前にも書いたけれど、もう7、8年くらい前のことになるだろうか、とある映画を観たことをきっかけに、あの頃の彼女の気持ちを推測したことがある。


映画を観ながら、ボクは、ずっとずっと昔の、もうまったく忘れていた遠い記憶を思い起こしていた。
 
正確に言うなら、記憶の断片が一つまた一つと思い浮かんできて、それがやがてひと繋がりになって、それまで考えたこともなかった「答え」を浮かび上がらせてくれた。

もちろん、その「答え」が正しいのかどうかは、ボクにはわからない。


サオリと仲良くなったのは、中学3年のときだった。
一学年130人程度しかいない田舎の小さな中学で、ほぼ全員が同じ小学校出身だったのに、ボクはそれまでサオリのことは知らなかった。
いや、顔は知っていた気はするけれど、小学校から中学2年まで一度も同じクラスになったこともなく、少なくともボクの中に、それまでサオリという女の子はまったく存在していなかった。

はじめて話をしたのは掃除の時間だった。
窓を拭いていたボクに近寄ってきたサオリは、ぐっとボクの耳元に顔を近づけて、ドキっとするようなことを質問してきた。それがどんな質問だったかは覚えていないのだが、ドキッとしたことだけは鮮明に覚えている。
もしかしたら、質問の中身ではなくって、頬がふれあいそうなくらいにぐっと耳元に顔を近づけられたことにドキっとしたのかもしれないけれど、それはもはやあやふやだ。

どういういきさつだったのかまったく記憶していないのだが、ボクとサオリは、あっという間に仲良くなった。いや、正確に言えば、ボクとサオリを含む6人ほどの男女混合の仲良しグループができていた。そのグループで、サオリの家に遊びに行ったこともあるし、グループの他のメンバーの家に集まったこともある。まあ、いつもそうやって集まっていたってわけではなくて、中学3年の1年間にそんなことは数度だったけれど。

それでも、中学3年のときのことを思い出すと、いつもサオリがそばにいたような気がする。

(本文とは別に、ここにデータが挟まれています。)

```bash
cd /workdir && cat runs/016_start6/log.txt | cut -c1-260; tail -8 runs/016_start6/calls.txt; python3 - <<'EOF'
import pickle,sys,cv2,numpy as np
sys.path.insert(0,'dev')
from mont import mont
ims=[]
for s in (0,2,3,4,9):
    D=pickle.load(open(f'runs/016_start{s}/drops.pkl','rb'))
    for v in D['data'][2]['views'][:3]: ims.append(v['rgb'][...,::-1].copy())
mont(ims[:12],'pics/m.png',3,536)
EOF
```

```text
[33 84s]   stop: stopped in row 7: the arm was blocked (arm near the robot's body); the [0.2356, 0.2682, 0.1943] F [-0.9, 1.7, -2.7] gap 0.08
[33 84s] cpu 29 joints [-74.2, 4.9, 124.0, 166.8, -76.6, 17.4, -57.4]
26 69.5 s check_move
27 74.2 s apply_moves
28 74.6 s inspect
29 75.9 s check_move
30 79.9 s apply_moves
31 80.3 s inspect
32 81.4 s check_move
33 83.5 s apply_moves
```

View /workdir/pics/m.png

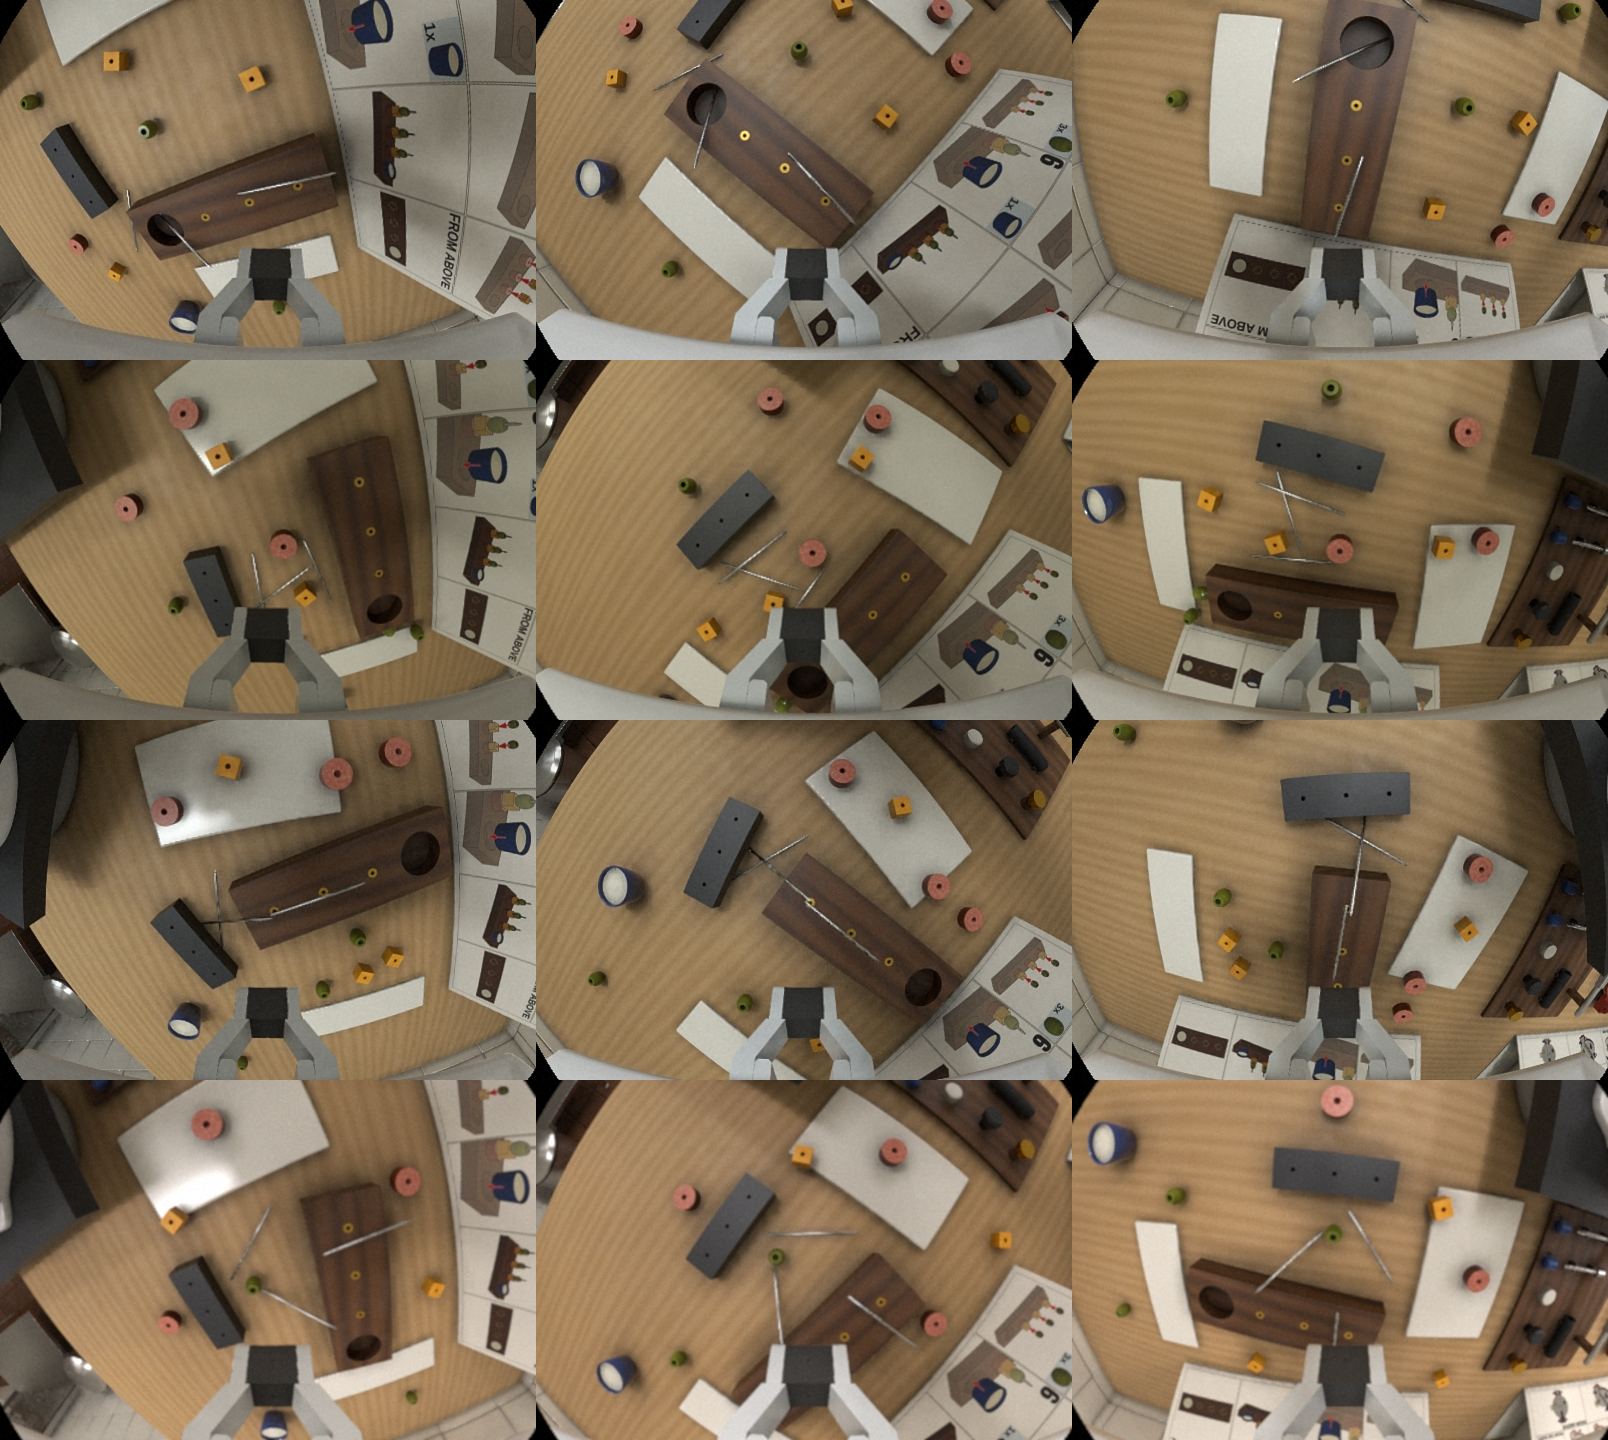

もっとも、ボクにはその頃他に好きな女の子がいたし、サオリのことを、特に女として意識したことは一度もなかった。
そして、サオリのほうも、ボクのことを男として意識してはいないと信じていた。

というか、同じグループの中にHというやつがいて、グループの中では、サオリはHが好きってことになってた気がする。Hとサオリは家が近所で、幼馴染で、昔からサオリはHが好きなんだって話だったような・・・・


卒業式の帰り道のことだ。
いつものグループでつるんでいたのだけれど、いつの間にか、ボクとサオリは二人でグループから離れていた。
「私が好きなのってH君だと思ってたでしょ?」
サオリが突然、そんなことを言い出した。
「違うの?」
と、ボクは聞き返した。
「違う。ホントは誰が好きだったか知りたい?」
そう言ったときのサオリの表情をボクはよく覚えていないけれど、たぶん、いつものように、クリクリっとしたまあるい目でまっすぐにボクを見ていたんじゃないかと思う。
ボクは、確か軽い調子で、「教えろ!」とか言っていた。
そのあとサオリは、ちょっと間をおいて、それから、はじめて話をしたときと同じように、頬がふれあいそうなぐらいにぐっと耳元に顔を近づけた。
サオリが口を開くまで、そこでまたちょっと間があった。

「M君だよ。」

サオリは、そう言うと他の仲間のほうに駆け出していった。

Mは学年の中でも1、2を争うイケメンで、女の子にもよくもてるやつだった。だから、サオリがMを好きでも別に不思議はないのだが、正直なところボクはすごく驚いた。いつもあんなにそばにいたのに、Mのことを好きだなんて素振りをサオリがボクに見せたことは、それまで一度だってなかったからだ。
それでもボクは、そのとき単純に、サオリはMが好きだったんだと信じた。


中学を卒業してからのサオリとの思い出は三つしかない。
サオリはお嬢様学校で有名な高校に進学したし、ボクは片道1時間近くもかかる遠くの高校に進学した。
もちろん、何度も町で偶然顔を合わせてくだらないおしゃべりはしたけれど、そんなことは日常的すぎてほとんど記憶に残っていない。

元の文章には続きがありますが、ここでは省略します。